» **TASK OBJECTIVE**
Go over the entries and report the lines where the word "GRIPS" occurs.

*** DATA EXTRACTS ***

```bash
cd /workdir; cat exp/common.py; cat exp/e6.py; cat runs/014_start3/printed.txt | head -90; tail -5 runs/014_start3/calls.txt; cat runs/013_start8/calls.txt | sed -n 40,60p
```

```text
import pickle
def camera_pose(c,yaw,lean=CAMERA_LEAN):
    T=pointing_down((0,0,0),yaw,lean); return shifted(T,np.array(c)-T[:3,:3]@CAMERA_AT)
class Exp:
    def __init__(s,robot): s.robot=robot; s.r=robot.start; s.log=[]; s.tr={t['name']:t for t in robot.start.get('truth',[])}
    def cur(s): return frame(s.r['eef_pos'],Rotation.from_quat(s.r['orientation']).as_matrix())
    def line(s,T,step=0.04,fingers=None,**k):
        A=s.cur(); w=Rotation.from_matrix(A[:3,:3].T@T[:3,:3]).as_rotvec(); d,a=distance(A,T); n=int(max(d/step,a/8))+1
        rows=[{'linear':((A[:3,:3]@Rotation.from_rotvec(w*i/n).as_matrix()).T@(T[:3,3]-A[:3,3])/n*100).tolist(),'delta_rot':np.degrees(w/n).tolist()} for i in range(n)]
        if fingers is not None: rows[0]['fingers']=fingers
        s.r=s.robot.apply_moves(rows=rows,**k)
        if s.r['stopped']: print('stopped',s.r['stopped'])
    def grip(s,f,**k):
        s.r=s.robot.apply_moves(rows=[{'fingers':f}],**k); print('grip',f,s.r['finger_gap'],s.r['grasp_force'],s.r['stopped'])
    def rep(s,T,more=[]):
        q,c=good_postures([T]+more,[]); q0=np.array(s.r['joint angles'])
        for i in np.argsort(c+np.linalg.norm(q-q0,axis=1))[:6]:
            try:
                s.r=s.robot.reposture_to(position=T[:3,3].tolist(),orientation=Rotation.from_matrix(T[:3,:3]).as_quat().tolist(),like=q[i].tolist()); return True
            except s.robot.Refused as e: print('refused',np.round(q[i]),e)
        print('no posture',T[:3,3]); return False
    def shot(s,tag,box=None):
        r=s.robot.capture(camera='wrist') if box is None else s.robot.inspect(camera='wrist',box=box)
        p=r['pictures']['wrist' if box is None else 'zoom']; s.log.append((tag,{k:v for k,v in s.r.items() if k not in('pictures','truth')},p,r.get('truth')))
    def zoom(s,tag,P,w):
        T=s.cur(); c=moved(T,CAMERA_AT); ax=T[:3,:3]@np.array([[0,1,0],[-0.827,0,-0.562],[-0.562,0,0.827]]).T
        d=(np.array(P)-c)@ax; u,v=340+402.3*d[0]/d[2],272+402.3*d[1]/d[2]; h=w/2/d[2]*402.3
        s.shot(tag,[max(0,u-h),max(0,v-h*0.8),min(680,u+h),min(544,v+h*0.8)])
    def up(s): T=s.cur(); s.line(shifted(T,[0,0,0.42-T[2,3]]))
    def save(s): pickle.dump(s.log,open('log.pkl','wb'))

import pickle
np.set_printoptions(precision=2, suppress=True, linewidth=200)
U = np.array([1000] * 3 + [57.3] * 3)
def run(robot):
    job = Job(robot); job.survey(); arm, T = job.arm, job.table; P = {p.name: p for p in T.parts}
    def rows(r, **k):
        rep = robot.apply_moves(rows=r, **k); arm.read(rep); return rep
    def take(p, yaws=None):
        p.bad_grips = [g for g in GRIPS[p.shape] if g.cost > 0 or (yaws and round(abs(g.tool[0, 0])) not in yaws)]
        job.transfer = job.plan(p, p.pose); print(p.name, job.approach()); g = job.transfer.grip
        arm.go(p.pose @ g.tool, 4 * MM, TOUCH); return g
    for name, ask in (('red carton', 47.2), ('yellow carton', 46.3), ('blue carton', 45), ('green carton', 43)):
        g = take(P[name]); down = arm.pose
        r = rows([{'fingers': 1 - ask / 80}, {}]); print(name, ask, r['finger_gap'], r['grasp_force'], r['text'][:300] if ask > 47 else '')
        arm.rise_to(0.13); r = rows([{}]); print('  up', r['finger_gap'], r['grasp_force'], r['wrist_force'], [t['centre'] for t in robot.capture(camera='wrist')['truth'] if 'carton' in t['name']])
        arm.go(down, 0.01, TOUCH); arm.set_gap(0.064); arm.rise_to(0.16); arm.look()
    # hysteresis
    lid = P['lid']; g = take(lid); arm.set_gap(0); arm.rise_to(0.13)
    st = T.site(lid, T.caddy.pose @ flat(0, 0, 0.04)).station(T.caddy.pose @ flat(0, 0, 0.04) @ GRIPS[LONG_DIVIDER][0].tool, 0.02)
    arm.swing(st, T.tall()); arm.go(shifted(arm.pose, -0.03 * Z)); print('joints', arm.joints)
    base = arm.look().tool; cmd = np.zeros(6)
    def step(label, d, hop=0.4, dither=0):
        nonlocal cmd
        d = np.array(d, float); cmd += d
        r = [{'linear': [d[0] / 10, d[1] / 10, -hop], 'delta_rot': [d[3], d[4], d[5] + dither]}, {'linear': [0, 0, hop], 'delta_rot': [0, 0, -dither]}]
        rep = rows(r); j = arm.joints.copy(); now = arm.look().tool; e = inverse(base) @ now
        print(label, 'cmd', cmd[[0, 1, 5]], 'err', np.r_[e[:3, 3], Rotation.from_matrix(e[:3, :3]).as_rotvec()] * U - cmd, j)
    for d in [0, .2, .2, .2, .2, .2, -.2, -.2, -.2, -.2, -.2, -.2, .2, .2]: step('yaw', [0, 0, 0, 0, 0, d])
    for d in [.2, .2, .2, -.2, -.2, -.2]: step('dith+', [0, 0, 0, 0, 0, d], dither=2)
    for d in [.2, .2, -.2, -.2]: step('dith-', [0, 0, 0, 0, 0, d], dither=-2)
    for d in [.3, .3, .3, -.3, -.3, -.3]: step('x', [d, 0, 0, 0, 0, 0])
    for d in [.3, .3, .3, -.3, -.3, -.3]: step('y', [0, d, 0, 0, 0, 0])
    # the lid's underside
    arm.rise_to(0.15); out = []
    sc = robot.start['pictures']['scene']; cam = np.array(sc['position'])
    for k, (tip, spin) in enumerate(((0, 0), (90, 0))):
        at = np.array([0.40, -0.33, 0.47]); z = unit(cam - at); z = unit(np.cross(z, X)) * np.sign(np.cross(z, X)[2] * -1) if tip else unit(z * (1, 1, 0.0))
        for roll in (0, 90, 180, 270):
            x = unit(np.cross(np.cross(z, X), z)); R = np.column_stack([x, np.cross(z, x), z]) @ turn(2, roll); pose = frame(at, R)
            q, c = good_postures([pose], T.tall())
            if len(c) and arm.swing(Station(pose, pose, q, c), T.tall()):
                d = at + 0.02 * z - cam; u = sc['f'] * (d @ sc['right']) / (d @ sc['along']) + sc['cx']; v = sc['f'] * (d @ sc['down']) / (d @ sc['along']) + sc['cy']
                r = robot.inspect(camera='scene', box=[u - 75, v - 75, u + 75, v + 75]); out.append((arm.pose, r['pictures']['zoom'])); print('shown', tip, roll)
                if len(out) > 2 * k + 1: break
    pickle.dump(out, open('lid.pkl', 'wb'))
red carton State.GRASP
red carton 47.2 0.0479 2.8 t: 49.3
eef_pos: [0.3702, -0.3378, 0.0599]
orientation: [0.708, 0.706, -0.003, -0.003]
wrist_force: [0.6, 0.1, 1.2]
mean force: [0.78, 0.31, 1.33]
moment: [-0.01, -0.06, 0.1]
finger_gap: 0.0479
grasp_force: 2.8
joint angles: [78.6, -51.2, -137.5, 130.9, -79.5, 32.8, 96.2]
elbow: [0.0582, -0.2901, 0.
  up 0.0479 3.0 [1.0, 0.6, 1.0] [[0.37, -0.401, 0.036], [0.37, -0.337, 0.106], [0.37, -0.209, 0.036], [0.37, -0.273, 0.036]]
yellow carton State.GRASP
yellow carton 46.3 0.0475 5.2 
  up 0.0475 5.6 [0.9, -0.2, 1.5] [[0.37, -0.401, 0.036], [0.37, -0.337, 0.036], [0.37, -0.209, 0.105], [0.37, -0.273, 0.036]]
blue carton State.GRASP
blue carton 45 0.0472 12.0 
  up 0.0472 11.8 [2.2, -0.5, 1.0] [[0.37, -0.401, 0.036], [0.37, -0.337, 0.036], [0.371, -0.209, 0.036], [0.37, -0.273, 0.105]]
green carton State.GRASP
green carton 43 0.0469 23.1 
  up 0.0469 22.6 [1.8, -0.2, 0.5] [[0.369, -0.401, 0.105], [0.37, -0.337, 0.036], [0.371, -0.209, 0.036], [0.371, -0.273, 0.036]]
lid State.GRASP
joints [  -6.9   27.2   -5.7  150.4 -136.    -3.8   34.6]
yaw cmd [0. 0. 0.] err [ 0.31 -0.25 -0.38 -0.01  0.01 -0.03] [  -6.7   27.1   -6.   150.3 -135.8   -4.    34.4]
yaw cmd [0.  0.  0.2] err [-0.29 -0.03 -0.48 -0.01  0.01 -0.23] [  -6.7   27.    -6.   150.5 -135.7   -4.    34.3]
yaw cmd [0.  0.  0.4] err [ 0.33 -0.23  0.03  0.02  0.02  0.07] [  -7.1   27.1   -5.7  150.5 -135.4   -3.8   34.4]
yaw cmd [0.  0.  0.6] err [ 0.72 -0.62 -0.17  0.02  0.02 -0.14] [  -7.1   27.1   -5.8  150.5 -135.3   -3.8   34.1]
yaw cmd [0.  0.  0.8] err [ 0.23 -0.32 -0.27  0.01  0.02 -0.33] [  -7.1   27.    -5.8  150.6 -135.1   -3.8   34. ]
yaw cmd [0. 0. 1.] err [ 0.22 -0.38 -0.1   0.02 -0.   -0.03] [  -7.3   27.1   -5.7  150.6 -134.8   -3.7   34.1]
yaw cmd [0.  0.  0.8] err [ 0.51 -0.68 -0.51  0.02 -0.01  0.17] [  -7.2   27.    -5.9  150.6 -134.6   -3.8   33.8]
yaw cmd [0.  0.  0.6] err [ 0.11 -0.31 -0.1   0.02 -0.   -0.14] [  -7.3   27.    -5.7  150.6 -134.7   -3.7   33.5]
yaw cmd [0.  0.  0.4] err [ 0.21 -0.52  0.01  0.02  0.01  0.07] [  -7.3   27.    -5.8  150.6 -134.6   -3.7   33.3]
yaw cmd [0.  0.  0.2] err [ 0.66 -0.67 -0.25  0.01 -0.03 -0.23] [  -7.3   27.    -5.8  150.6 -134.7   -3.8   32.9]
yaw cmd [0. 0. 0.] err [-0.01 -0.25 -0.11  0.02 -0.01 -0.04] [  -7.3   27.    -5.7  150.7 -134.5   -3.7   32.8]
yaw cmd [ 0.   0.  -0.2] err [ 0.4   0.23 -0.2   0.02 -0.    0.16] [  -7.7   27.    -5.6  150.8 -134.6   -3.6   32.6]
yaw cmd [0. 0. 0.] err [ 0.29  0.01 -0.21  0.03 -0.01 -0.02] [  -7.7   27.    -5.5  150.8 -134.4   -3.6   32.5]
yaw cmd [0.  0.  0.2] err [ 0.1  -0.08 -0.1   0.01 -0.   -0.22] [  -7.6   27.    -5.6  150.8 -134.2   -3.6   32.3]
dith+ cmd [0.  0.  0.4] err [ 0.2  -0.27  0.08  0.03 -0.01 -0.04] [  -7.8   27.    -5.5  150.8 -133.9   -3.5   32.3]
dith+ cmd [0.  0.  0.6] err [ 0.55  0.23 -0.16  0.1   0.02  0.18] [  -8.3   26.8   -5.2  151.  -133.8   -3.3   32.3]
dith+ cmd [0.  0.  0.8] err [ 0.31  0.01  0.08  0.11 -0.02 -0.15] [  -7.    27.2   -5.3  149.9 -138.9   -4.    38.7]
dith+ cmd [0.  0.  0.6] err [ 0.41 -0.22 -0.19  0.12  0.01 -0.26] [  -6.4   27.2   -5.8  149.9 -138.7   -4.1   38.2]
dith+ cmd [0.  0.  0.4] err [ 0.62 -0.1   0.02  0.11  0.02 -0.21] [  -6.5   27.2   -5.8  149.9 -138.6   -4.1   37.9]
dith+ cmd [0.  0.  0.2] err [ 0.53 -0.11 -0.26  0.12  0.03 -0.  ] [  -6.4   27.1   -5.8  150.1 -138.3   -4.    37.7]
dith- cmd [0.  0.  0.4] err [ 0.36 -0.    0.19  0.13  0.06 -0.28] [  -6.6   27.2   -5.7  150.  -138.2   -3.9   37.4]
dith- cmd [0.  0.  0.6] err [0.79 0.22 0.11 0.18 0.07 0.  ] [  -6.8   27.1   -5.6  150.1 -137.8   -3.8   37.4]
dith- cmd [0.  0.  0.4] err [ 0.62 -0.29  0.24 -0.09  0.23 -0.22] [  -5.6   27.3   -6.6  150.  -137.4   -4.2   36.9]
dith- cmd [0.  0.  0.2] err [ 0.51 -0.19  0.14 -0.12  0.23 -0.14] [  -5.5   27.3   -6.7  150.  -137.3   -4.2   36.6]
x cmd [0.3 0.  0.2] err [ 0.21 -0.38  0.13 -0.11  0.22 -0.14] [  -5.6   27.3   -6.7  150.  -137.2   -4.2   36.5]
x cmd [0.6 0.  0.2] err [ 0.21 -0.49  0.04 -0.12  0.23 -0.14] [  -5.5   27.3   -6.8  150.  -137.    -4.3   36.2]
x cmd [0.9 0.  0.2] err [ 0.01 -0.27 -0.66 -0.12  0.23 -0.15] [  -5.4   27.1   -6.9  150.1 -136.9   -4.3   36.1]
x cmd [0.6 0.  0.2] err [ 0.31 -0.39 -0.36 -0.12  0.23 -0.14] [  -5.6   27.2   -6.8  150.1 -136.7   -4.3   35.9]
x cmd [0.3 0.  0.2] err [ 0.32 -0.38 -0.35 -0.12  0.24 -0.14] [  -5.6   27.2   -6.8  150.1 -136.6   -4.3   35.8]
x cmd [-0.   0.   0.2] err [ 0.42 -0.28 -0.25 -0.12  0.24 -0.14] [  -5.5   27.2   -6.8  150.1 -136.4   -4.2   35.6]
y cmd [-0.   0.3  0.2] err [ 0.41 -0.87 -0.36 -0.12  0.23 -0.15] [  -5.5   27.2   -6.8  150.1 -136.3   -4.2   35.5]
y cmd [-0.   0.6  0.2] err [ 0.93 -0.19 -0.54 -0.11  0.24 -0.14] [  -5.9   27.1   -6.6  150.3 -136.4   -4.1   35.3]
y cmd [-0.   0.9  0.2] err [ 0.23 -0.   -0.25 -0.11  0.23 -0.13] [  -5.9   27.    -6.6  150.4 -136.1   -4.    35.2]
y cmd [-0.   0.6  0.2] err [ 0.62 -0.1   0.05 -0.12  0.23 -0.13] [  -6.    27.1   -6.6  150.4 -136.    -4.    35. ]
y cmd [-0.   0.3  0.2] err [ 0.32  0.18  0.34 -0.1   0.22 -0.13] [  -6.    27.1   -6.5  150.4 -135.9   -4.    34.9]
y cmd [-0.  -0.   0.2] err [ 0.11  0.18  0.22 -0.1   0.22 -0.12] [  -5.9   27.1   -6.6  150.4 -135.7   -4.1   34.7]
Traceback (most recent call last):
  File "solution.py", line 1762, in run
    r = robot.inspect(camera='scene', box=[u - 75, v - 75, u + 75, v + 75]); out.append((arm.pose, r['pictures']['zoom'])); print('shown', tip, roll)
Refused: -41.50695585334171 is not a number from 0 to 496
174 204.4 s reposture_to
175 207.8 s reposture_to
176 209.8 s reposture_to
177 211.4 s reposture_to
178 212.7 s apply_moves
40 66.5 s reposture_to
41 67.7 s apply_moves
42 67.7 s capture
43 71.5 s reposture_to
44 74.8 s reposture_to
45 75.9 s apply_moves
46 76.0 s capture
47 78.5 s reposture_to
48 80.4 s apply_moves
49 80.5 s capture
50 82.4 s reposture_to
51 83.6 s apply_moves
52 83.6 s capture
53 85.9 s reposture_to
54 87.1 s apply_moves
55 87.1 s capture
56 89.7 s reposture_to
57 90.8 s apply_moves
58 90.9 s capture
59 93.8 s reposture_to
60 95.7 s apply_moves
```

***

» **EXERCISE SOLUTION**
        p.bad_grips = [g for g in GRIPS[p.shape] if g.cost > 0 or (yaws and round(abs(g.tool[0, 0])) not in yaws)]
    st = T.site(lid, T.caddy.pose @ flat(0, 0, 0.04)).station(T.caddy.pose @ flat(0, 0, 0.04) @ GRIPS[LONG_DIVIDER][0].tool, 0.02)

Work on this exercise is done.